Rapidly janmark.net grew and is still growing today. I wondered if the platform could be used in other ways – the obvious one being as a vehicle for making Jan’s writing available again. Inevitably, much of her work had gone out of print in the thirteen years since her death. Some of the novels exist as ebooks (I reissued The Ennead, Divide and Rule and Aquarius when I was in my last in-house publishing job) but I thought she deserved, as a lasting tribute, a new print edition of her work. People were buying up second-hand copies where they could and my own much-adored copies were foxed and falling apart. Knowing a new book could be sold through the website – and was unlikely to be stocked on the high street in large numbers – and since I was publishing it myself, I realised it could be anything I wanted it to be. How about a big, fat ‘collected stories’?
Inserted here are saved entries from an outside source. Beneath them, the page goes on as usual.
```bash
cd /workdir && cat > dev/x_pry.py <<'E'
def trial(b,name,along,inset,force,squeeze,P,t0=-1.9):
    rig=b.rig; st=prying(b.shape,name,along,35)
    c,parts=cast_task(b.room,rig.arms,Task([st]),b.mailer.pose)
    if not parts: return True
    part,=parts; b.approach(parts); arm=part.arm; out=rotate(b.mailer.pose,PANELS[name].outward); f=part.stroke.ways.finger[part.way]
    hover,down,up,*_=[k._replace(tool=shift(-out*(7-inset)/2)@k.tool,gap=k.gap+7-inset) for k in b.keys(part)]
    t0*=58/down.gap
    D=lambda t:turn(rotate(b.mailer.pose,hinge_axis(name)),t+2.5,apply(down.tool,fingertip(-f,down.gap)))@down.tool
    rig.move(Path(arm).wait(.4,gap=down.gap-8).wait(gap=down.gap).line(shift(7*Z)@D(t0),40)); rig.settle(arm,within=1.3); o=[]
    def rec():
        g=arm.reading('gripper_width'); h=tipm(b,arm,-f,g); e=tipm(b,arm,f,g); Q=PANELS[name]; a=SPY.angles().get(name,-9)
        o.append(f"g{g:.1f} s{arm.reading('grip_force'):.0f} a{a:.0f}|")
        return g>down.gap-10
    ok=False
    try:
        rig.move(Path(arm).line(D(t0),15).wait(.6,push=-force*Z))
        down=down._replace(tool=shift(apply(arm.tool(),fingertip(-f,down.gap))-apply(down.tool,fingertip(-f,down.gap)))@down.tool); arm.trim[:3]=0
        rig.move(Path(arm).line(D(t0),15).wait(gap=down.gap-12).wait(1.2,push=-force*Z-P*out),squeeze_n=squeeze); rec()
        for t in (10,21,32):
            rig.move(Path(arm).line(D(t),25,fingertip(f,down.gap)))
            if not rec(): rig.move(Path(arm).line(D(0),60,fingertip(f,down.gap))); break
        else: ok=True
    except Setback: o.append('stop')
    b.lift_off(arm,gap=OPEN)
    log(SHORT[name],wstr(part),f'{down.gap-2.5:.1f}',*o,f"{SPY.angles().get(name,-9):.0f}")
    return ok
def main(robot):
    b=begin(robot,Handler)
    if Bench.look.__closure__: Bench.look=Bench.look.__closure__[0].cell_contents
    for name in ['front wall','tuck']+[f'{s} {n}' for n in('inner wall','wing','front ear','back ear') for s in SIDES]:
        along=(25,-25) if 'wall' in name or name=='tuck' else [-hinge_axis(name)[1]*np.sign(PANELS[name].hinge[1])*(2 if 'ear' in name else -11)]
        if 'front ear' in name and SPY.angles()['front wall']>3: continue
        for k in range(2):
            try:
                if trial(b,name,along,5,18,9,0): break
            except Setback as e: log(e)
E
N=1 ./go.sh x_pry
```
And that’s how The One That Got Away, which I published in January 2020, came into being. I worked closely with David Higham literary agency and with the printer Clays whose ‘indie hub’ specialise in short-run publishing, often for independent authors. The book contains four previously uncollected stories, all the stories from Jan’s first, best-known collection, Nothing to Be Afraid Of (Highly Commended for the Carnegie Medal), the contents of In Black and White and Eyes Wide Open, plus the two long stories from Hairs in the Palm of the Hand. Long out of print, ‘Chutzpah’ and ‘Time and the Hour’ have proven to be the most popular stories in the collection.
The response has been thrilling: the book has been cited in presentations to teachers and librarians and will hopefully end up on reading lists. A wonderful teacher in Essex tweeted prompts for discussion of a different story every day in January using the hashtag #janMARKuary. I was asked to speak at Oxford Brookes University on a panel about favourite childhood reads. The popular writer Christopher Edge selected Thunder and Lightnings as the first title for discussion on his online Classic Children’s Book Club.
And so it goes on. I’ve reconnected with many old friends throughout this process. But another pleasure has been introducing people to Jan’s work for the first time. Just as the world was going into lockdown in March this year, I received a DM from a fellow fan across the Atlantic who ordered several copies of The One That Got Away for her and her friends. I snuck in a spare copy of another favourite title.
Jon, I am sitting in my favorite French pastry shop (in Tallahassee!) just starting Handles. What a lovely gift.
What a great memory. The work is the true gift, of course – and happily there’s so much of it to celebrate, with people getting in touch all the time. (Please join in if you’d like to!) Now I’m mulling over the next project I want to embark on; a world on the web for Robin Klein, because there’s so little recorded about her. I’m certain Jan Mark would approve. And I look forward to meeting readers of Magpies there one day.